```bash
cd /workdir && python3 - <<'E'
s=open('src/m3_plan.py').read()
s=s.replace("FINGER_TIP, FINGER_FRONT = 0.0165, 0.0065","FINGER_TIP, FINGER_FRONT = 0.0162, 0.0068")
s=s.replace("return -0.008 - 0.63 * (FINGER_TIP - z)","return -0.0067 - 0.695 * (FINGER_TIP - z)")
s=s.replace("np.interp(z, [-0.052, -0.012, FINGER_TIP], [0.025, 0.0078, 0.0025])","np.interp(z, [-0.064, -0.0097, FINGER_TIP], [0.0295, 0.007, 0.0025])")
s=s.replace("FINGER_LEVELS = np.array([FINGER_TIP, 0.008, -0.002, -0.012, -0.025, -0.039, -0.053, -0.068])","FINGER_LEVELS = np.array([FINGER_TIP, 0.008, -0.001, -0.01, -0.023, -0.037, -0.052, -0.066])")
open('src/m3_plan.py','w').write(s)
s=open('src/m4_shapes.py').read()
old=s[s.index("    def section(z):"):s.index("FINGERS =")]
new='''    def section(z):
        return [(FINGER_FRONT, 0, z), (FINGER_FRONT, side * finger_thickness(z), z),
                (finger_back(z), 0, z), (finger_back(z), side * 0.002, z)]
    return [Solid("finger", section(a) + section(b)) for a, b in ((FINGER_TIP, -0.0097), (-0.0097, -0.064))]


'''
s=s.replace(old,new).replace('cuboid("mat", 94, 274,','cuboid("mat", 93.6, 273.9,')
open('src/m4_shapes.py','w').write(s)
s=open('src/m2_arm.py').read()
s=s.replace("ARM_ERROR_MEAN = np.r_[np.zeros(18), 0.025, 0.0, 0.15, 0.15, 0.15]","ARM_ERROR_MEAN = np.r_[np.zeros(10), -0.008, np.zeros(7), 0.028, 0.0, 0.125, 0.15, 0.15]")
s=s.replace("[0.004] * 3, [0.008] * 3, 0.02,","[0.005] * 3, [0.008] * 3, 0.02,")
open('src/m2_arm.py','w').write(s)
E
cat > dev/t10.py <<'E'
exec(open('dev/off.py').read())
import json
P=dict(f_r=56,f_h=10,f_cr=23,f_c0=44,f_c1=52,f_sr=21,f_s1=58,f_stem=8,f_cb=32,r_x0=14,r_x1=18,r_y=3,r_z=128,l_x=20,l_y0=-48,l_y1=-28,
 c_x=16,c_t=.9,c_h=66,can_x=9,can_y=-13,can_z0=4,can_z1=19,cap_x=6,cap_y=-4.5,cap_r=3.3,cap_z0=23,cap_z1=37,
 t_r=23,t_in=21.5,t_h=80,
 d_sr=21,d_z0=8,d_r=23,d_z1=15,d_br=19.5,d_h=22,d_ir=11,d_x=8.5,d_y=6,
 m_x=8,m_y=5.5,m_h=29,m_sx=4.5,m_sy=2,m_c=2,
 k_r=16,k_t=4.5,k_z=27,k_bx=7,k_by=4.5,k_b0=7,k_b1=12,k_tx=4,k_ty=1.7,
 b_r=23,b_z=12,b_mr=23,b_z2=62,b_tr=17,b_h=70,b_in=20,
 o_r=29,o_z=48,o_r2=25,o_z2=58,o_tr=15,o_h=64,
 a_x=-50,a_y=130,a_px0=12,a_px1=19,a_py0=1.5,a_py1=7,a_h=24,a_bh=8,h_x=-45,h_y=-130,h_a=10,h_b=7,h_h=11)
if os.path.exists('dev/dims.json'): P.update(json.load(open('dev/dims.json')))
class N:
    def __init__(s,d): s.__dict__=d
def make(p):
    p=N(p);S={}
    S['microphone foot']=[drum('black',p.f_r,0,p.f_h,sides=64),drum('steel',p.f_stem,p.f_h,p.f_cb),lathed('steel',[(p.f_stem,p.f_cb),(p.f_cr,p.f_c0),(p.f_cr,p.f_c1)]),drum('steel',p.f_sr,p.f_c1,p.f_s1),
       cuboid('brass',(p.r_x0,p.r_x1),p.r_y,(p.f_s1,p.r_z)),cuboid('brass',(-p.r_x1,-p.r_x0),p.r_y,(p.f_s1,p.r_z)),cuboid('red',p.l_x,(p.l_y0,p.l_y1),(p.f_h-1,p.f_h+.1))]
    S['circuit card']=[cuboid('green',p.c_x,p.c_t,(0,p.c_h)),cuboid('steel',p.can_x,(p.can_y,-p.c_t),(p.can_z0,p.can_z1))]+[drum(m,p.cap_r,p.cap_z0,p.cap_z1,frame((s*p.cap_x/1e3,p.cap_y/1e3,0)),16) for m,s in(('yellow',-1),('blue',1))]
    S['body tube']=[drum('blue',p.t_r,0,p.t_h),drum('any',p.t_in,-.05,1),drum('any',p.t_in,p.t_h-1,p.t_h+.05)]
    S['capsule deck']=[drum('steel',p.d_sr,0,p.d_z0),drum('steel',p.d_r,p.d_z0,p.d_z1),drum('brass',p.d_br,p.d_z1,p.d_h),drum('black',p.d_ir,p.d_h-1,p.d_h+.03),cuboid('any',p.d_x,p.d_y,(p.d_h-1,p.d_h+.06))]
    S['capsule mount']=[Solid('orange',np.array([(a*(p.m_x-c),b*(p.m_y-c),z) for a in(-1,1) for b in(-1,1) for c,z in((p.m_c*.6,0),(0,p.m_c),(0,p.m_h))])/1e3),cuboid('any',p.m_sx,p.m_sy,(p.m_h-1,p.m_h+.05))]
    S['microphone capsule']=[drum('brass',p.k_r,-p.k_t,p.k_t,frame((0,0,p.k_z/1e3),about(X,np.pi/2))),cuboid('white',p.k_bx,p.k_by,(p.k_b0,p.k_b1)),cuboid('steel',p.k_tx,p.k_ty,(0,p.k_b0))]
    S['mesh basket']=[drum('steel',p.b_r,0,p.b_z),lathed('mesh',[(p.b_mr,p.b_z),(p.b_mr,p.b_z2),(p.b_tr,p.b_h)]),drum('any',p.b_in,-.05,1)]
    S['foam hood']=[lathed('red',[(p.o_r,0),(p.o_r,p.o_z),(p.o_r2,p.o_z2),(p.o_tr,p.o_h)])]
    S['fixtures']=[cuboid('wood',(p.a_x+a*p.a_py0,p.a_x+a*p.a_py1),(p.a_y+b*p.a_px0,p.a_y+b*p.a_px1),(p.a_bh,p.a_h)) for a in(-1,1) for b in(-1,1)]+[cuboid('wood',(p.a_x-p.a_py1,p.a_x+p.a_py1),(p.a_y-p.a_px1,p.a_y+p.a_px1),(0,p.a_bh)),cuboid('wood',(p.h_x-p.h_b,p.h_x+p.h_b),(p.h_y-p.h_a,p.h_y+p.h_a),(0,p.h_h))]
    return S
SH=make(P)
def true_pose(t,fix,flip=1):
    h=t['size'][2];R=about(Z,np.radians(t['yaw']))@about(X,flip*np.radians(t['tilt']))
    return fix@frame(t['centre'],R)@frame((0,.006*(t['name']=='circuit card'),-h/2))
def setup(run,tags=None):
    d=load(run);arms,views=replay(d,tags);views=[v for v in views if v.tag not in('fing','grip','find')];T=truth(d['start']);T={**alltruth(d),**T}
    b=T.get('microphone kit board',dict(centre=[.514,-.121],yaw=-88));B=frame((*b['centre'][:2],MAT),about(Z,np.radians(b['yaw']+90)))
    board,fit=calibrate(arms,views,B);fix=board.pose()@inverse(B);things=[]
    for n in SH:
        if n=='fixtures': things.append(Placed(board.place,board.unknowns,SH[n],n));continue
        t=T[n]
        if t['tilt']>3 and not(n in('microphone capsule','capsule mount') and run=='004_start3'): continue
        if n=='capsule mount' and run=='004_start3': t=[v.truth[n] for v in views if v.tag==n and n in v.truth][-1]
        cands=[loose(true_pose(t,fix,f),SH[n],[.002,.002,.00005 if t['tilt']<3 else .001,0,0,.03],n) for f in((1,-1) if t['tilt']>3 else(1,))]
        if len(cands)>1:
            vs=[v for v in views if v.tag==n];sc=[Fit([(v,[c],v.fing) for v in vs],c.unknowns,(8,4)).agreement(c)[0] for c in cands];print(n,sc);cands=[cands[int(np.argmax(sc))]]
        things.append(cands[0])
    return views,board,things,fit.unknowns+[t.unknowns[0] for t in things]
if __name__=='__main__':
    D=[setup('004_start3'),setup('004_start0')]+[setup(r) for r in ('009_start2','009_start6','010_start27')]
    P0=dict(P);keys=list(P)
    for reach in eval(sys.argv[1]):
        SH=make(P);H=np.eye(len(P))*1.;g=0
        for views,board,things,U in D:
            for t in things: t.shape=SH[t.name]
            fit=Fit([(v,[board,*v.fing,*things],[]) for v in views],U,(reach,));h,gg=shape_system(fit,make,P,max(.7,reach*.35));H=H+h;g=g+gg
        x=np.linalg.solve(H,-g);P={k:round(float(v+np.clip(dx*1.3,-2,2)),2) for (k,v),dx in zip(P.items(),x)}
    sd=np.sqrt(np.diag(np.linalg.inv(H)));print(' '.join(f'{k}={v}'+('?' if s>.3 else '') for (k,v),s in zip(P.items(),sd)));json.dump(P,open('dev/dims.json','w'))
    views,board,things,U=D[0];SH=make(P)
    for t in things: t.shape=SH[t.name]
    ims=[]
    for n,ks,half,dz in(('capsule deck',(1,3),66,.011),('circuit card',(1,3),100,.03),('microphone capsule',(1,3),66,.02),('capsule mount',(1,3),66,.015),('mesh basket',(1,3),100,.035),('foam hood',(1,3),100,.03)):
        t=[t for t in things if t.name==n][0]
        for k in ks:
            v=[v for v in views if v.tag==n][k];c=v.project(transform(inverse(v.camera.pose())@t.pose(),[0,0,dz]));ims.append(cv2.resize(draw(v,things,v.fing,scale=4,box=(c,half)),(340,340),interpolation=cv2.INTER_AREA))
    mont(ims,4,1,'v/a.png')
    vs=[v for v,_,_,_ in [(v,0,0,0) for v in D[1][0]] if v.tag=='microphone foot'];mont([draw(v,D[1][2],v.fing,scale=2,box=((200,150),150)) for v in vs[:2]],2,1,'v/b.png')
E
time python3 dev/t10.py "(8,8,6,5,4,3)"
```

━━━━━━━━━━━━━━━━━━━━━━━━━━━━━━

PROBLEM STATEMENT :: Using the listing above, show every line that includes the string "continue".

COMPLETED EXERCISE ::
        if n=='fixtures': things.append(Placed(board.place,board.unknowns,SH[n],n));continue
        if t['tilt']>3 and not(n in('microphone capsule','capsule mount') and run=='004_start3'): continue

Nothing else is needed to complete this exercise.